MEXICO CITY (Reuters) -Mexico will receive the active ingredient for a total of some 4 million AstraZeneca COVID-19 vaccine shots by the end of next week, a senior Mexican official said on Friday, shipments that should help Latin America fight the virus.
An air cargo for around 1.3 million doses that arrived in Mexico from the United States on Thursday night was the first part of the shipments of Argentine-made active ingredient for the vaccine, the official said.
The Mexican government previously said Thursday’s shipment contained about 1.2 million doses.
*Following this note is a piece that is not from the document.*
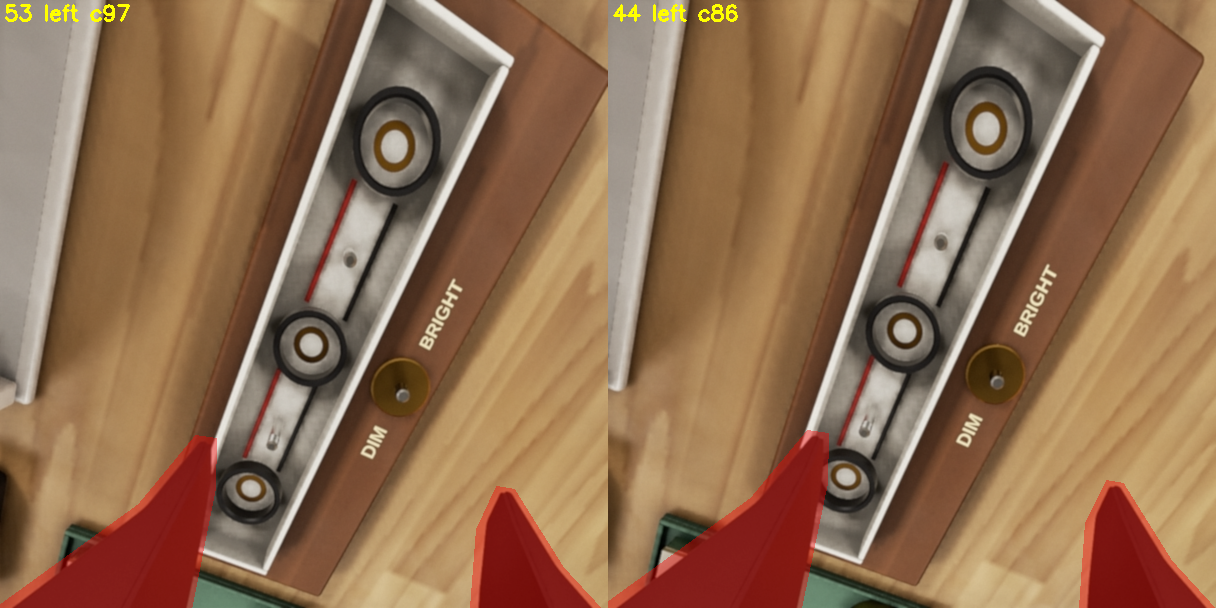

Under the deal with AstraZeneca, Argentina makes the vaccine active ingredient that is then bottled in Mexico and sent across Latin America.
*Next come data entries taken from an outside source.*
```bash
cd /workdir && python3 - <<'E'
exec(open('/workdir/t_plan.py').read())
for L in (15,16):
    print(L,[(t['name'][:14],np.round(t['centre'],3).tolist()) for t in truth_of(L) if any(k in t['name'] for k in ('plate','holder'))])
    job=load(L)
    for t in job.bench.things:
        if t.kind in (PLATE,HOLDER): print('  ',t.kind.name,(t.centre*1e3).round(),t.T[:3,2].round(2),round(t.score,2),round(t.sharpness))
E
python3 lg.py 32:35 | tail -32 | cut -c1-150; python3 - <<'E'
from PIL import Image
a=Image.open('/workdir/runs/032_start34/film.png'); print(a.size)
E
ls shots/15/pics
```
The active ingredient for the remaining 2.7 million or so doses will reach Mexico between this week and next, the official said, asking not to be named to speak freely.
An Argentine government spokesperson said they could not for the moment confirm the arrival of Argentine-made ingredients in Mexico over the next week.
The first doses under the deal are now due to hit the streets next week, after delays in preparing the bottling plant in Mexico pushed back an original March deadline.
Many countries in Latin America, a region with some of the world’s worse infection rates, have struggled to find adequate supplies of vaccines to battle coronavirus.
When the AstraZeneca factory in Mexico reaches full capacity it is expected help relieve that pressure by providing some 150 million doses for the region this year.
Mexico’s own vaccination program, which got off to a slow start after Western companies delayed deliveries of promised doses, has picked up pace in recent weeks.
On Wednesday, Mexico injected a record 727,638 doses, health ministry data shows.